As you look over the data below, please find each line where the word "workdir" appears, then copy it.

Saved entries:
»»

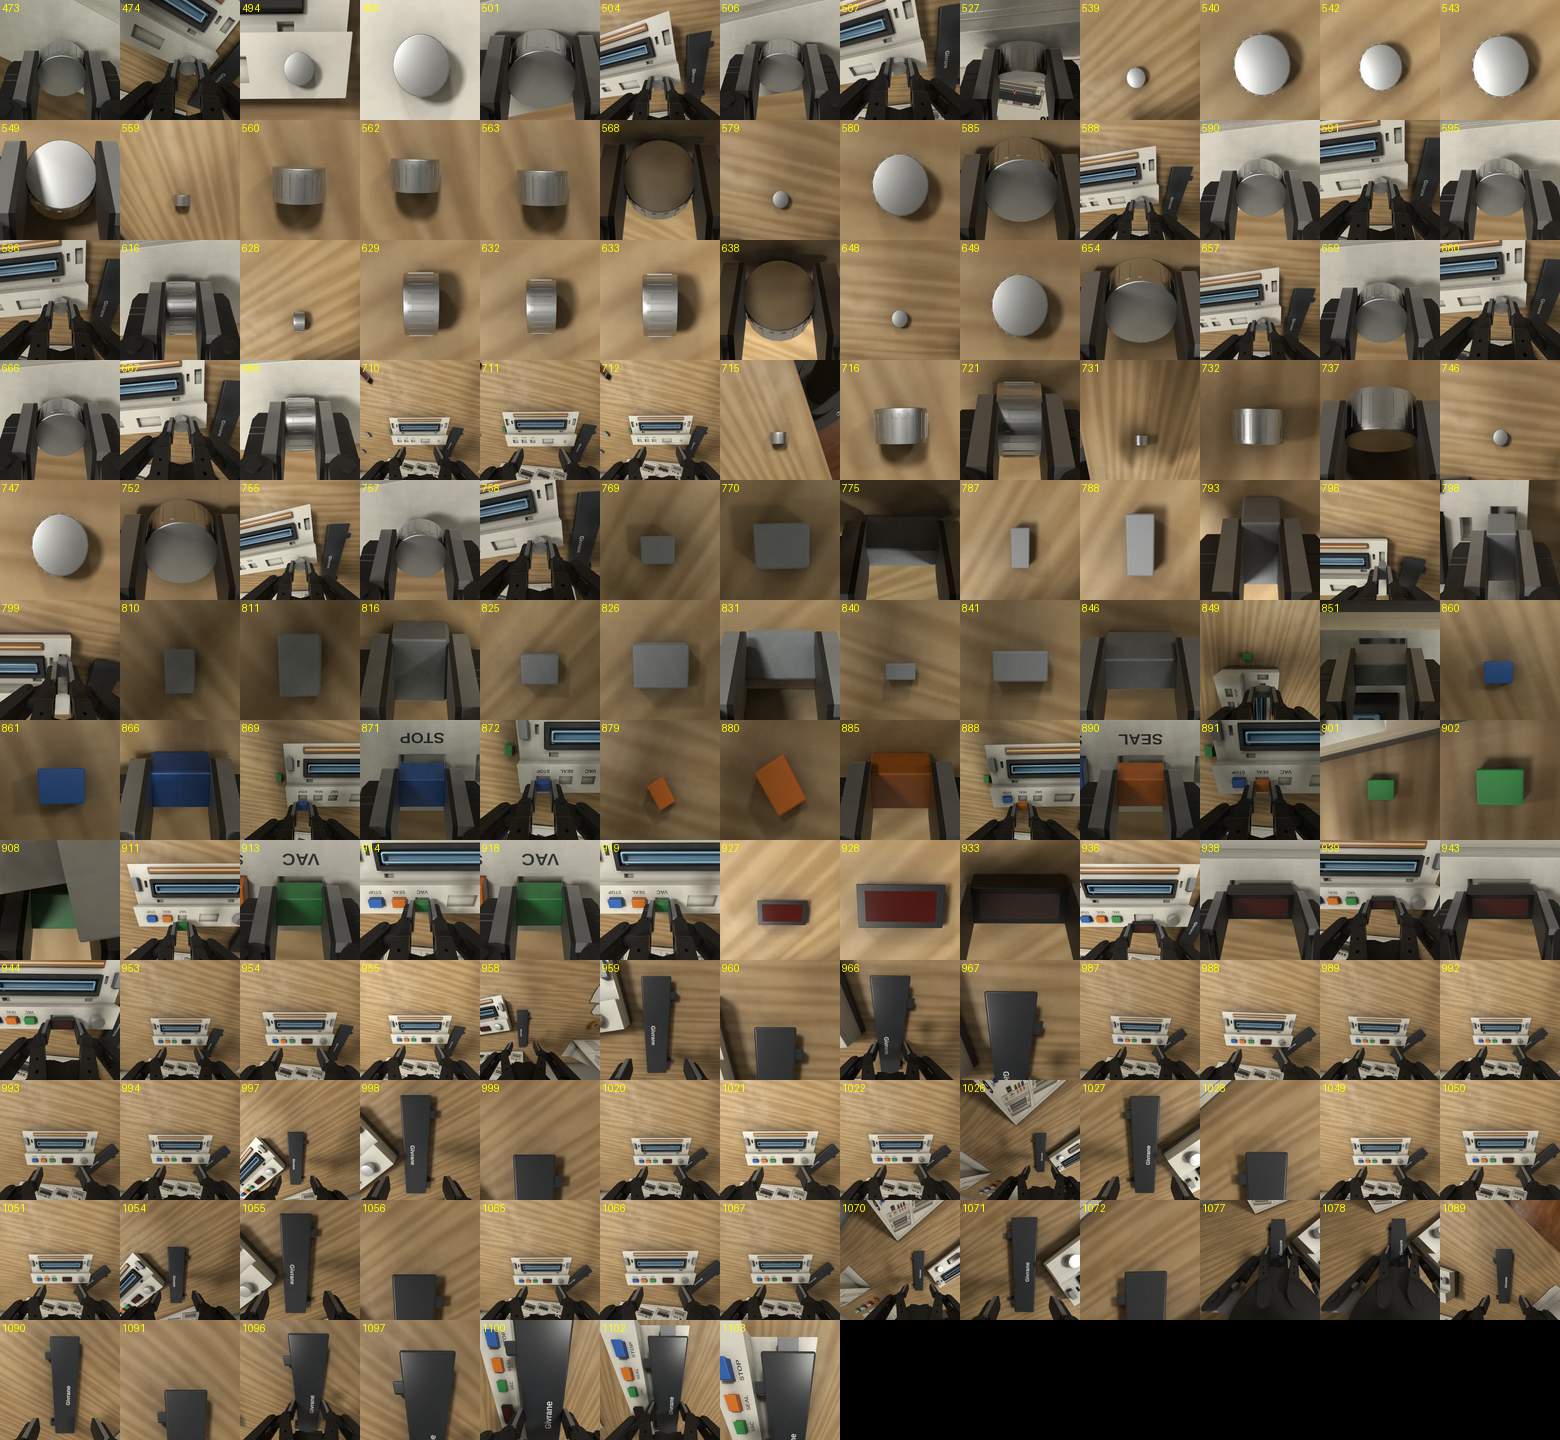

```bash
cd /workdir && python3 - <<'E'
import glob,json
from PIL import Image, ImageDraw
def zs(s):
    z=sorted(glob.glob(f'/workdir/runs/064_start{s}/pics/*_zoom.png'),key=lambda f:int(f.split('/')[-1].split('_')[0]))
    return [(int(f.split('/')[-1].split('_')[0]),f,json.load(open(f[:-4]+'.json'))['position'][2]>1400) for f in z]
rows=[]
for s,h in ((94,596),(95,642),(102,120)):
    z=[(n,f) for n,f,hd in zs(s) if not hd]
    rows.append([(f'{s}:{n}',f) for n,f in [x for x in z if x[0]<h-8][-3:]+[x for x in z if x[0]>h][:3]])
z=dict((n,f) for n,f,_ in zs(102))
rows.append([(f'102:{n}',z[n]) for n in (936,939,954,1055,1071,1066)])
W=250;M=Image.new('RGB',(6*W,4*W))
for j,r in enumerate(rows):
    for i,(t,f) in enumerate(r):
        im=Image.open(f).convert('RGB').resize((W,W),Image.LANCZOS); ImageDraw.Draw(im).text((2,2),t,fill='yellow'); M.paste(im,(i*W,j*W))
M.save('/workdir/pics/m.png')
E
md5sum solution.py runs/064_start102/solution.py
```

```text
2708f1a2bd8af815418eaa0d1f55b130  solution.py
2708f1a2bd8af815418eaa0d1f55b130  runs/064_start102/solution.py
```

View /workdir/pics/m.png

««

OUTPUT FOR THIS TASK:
cd /workdir && python3 - <<'E'
    z=sorted(glob.glob(f'/workdir/runs/064_start{s}/pics/*_zoom.png'),key=lambda f:int(f.split('/')[-1].split('_')[0]))
M.save('/workdir/pics/m.png')
View /workdir/pics/m.png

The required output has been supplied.